Using customized subset of features when growing tree for different depths
Hi,
I came across issue #3923 from 2018 while exploring ways to apply feature constraints based on tree depth. It appears this idea was discussed but never implemented.
To address this, I’ve implemented a simple version using a new parameter, depth_feature_sets, which defines allowed features at each depth as a list of lists. For example:
depth_feature_sets = [[1, 2, 3], [1, 2], [2, 3]]
This means:
- Depth 1: use features [f1, f2, f3]
- Depth 2: use [f1, f2]
- Depth 3: use [f2, f3]
- Depth > 3: unconstrained
The implementation is minimal and modeled after feature_interaction_constraints.
This feature is valuable when certain features dominate the model, suppressing others. In my case, while implementing a product recommendation system that would predict purchase propensity for any customer-product pair, user features overwhelmed product features. By constraining the final tree levels to only use product features, I restored model variability across products.
Would you be open to including this in the repo? I’m happy to clean up the implementation and open a PR.
Thanks!
Could you please help test the feature_weights as well, and see if it can achieve similar results?

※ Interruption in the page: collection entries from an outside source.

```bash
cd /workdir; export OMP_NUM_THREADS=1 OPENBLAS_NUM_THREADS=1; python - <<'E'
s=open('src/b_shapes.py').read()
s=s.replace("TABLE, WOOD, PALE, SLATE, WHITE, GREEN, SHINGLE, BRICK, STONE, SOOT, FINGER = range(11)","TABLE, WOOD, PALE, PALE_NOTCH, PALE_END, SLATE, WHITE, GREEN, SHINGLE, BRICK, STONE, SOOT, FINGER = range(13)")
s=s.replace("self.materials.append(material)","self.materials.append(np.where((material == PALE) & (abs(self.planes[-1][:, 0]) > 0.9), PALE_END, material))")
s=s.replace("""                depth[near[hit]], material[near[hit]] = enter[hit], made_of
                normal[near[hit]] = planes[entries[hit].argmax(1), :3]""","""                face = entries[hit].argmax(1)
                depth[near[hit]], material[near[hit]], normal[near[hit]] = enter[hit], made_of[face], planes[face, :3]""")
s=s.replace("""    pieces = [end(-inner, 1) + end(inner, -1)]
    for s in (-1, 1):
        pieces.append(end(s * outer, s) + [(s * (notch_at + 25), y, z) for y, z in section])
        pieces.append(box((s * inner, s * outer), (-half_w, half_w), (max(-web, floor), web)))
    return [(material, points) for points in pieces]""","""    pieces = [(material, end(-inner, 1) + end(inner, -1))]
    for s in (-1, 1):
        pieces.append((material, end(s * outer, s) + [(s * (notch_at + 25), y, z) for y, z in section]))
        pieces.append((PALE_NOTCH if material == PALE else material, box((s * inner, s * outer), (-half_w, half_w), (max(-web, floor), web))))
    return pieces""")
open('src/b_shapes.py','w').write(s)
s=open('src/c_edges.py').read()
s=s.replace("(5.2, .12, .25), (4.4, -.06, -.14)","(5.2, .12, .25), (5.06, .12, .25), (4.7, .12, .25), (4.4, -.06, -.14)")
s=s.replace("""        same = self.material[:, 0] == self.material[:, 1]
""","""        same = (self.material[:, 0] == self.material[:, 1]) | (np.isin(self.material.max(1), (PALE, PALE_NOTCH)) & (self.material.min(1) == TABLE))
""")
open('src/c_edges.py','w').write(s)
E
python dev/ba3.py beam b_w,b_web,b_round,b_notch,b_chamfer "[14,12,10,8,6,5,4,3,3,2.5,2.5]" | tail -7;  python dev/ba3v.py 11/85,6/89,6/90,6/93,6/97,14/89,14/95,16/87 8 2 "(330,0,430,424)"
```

Is that an already implemented feature that just needs testing? Is there some known issue with it or is it just a double check you are asking me?
I can check it out in case
It's already implemented and tested. I'm curious if you have tried it and whether it can help your use case.
ah yea that's a good idea, thank you ill give it a try
Hi @raff7 , any update?
Feel free to reopen if there's further information.